While it was always our intention to kill as many people as possible – a goal assisted by individuals being “so over” wearing masks, washing their hands and socially distancing – we’d like to keep our relationship with mankind as amicable as possible, and so we will be ending the global pandemic with immediate effect.

We would have done this much sooner if we had known that really now people were so over this already.

So there you have it.

If only someone had made the point that really now they were so over this already previously.
We could have avoided an awful lot of fuss.

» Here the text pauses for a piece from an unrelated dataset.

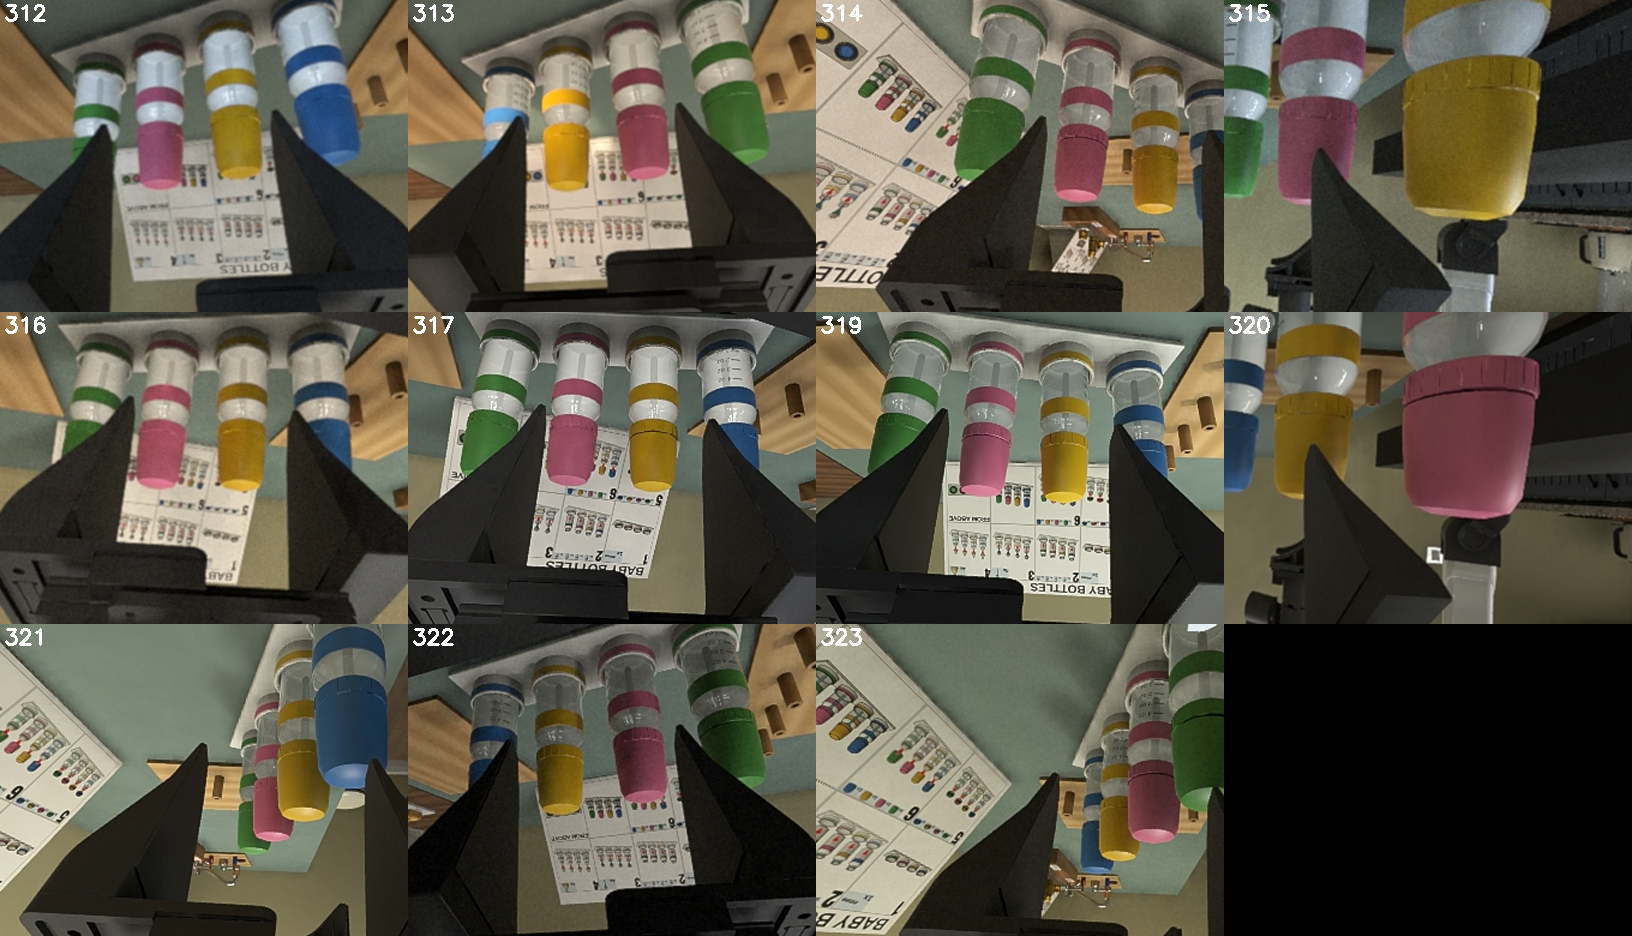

Personally, really now I’m so over people ignoring Covid-19 regulations because really now they are so over this already.

Want more regulations? Then just keep choosing to ignore the ones we have now.

Very straightforward stuff.


* clutches pearls, fans face, faints dramatically

Day 163 – A Youtube ad that I actually enjoyed

I was served this advert this morning ahead of a video I was going to watch.

I automatically skip all the Youtube ads as soon as I am able to, but this one caught my attention, I watched it all the way through and I actually quite enjoyed it.

I mean, yes, it clearly starts in San Francisco and then races to Pretoria, but other than that mild inconsistency, very amusing. (To be honest, I’m also rather irritated that the thumbnail gives the plot away a bit, but these are mild concerns.)

Sadly, in looking it up to share here, I typed the name of the company into the Youtube search bar, and so you can guess what has been on the front end of every subsequent video I have opened since then.

So tomorrow, look out for a new post on here:

Day 164 – A Youtube ad that I am thoroughly sick of.